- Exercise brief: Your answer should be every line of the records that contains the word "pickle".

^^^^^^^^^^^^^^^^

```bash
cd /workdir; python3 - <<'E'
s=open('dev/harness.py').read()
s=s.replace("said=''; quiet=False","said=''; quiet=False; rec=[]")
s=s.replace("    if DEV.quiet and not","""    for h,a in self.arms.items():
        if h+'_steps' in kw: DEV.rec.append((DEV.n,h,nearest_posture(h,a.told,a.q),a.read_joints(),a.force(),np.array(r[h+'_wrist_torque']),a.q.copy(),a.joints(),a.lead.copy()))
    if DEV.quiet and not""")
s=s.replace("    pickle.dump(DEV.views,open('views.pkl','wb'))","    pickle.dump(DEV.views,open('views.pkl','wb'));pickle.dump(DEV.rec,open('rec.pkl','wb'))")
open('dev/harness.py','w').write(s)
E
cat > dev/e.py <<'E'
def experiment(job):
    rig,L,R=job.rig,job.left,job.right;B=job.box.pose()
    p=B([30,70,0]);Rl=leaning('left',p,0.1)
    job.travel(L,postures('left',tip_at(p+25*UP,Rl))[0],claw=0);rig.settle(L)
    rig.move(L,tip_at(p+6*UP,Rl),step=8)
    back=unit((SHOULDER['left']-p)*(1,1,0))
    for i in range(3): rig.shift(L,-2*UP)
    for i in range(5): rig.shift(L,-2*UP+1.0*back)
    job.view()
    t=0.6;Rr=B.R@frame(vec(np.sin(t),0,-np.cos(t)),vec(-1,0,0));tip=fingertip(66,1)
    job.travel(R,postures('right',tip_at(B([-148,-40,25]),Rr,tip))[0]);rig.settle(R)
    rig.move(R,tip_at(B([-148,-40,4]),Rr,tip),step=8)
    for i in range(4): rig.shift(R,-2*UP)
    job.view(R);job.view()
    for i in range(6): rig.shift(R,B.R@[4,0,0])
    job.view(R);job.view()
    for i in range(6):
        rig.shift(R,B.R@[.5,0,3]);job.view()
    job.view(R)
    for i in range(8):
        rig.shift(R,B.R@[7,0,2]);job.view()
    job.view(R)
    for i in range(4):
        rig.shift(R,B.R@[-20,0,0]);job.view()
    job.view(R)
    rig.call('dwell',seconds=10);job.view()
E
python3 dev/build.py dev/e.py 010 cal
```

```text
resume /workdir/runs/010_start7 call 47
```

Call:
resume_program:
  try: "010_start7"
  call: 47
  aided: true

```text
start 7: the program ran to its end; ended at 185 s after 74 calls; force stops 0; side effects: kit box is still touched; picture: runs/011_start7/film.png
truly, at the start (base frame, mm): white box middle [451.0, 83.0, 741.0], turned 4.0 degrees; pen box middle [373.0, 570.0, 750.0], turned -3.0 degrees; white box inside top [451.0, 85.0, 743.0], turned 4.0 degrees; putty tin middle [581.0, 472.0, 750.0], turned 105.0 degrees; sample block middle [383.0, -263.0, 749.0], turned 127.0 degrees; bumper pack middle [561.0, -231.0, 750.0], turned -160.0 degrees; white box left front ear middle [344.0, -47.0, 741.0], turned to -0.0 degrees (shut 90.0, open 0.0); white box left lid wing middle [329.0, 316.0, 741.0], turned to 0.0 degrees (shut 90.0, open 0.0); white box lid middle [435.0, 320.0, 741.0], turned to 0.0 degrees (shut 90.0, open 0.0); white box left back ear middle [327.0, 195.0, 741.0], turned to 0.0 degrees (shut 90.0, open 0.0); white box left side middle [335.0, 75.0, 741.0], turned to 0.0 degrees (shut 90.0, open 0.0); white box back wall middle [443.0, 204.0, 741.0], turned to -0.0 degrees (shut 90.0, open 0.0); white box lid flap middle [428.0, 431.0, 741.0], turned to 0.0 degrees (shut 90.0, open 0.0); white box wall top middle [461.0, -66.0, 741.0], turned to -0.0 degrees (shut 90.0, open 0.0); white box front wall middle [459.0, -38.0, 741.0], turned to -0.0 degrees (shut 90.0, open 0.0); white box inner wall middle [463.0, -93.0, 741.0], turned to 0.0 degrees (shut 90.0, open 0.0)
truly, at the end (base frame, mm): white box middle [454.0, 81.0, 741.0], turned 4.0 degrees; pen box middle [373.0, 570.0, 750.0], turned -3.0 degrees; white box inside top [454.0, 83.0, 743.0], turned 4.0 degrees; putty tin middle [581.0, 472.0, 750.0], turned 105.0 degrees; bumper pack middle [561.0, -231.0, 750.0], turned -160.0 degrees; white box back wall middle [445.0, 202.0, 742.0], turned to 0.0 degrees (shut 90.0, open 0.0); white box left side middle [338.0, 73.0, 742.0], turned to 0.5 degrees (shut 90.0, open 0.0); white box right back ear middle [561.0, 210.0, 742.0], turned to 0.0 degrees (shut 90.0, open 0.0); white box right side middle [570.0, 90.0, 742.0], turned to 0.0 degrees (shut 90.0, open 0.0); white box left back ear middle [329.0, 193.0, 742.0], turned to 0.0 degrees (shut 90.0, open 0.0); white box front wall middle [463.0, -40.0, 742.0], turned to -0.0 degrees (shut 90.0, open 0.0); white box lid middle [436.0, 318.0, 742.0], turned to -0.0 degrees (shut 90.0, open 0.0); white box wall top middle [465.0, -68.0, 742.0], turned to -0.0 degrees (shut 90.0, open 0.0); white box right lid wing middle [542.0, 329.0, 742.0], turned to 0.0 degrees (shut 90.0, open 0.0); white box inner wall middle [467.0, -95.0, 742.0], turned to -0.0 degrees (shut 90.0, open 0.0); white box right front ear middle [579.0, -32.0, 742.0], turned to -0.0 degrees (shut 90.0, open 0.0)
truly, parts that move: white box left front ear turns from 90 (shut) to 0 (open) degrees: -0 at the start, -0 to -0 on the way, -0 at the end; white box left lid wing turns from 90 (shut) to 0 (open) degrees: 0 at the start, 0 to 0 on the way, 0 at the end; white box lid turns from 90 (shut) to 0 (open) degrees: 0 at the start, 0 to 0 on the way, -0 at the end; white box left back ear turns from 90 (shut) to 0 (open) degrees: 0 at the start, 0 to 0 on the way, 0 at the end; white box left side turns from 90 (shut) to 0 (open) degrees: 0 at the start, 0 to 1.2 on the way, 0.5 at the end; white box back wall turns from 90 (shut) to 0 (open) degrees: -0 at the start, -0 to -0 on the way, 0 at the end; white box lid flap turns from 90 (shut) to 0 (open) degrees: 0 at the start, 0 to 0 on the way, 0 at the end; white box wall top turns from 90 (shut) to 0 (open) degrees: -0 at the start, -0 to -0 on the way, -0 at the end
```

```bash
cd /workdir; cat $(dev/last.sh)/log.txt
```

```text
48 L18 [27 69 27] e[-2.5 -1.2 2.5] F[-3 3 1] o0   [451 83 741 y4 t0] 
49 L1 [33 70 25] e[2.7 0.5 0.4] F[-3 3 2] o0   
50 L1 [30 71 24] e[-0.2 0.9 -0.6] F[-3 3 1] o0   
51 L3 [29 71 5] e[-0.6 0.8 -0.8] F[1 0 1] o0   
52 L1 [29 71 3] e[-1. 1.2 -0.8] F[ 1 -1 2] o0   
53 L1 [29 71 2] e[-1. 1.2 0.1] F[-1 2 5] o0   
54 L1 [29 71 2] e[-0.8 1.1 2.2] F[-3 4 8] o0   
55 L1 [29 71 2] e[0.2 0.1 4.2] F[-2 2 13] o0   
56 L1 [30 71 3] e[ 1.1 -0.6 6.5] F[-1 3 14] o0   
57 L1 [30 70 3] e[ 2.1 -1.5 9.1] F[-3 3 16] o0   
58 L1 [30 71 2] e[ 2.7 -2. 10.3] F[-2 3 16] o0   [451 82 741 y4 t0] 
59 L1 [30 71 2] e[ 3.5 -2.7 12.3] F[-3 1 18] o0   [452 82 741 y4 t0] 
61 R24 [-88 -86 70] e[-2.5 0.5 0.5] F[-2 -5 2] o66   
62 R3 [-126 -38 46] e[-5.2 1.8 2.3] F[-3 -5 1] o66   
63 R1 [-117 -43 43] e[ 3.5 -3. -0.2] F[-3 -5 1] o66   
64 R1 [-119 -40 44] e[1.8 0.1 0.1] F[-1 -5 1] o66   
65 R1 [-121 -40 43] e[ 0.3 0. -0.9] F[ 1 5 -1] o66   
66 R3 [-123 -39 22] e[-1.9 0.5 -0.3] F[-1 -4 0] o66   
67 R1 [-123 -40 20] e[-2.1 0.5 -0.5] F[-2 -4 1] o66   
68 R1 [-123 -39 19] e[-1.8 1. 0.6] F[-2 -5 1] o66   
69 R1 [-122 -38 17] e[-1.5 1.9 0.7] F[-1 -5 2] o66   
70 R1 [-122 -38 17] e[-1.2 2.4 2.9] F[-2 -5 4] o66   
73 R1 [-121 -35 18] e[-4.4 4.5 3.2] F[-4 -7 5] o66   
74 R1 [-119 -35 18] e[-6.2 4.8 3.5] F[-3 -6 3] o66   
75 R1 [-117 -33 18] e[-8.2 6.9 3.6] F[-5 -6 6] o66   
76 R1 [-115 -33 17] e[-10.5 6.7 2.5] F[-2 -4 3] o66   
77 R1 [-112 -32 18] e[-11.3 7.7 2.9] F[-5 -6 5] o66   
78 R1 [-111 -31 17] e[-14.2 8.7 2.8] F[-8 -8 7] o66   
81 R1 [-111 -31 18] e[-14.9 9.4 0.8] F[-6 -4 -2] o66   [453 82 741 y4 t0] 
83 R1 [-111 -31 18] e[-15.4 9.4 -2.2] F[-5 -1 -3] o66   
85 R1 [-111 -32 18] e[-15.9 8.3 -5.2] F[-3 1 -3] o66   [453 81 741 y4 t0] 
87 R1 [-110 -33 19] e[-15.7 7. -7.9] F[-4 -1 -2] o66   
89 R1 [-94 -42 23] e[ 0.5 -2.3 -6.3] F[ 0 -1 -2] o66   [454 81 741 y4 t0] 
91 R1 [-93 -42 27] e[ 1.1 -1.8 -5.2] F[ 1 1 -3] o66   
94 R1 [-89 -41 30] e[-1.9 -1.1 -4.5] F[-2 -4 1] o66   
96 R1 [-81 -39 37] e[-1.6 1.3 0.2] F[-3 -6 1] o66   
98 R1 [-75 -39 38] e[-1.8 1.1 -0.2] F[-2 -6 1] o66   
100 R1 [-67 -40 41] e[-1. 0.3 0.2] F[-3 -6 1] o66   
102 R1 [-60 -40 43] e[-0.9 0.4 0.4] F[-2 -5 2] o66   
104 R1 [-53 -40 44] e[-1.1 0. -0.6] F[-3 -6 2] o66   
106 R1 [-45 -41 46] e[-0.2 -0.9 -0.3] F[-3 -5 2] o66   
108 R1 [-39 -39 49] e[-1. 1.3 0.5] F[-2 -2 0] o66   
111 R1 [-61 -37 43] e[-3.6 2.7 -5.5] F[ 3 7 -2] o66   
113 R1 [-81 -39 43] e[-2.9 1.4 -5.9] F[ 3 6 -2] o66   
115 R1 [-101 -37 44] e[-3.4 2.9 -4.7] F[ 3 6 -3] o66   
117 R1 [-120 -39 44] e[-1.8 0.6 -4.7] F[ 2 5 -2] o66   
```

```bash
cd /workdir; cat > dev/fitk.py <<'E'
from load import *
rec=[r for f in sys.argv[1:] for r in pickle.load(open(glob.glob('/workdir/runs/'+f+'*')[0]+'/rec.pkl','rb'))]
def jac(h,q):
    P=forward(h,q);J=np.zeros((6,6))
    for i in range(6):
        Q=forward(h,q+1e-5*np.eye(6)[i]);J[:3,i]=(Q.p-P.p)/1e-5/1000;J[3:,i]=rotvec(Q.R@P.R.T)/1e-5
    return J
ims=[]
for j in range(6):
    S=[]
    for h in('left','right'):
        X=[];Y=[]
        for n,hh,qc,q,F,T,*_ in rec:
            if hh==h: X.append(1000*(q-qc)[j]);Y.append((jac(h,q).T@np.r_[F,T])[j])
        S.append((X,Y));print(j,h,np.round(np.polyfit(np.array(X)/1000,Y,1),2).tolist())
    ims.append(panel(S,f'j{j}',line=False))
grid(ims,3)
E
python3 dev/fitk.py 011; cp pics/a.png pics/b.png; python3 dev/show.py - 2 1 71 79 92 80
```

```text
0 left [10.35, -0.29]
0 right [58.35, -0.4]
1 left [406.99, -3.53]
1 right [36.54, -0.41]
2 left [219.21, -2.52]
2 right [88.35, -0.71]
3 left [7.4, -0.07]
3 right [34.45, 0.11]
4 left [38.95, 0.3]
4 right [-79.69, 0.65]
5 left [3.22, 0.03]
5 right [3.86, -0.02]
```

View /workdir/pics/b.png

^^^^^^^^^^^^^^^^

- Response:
s=s.replace("    pickle.dump(DEV.views,open('views.pkl','wb'))","    pickle.dump(DEV.views,open('views.pkl','wb'));pickle.dump(DEV.rec,open('rec.pkl','wb'))")
rec=[r for f in sys.argv[1:] for r in pickle.load(open(glob.glob('/workdir/runs/'+f+'*')[0]+'/rec.pkl','rb'))]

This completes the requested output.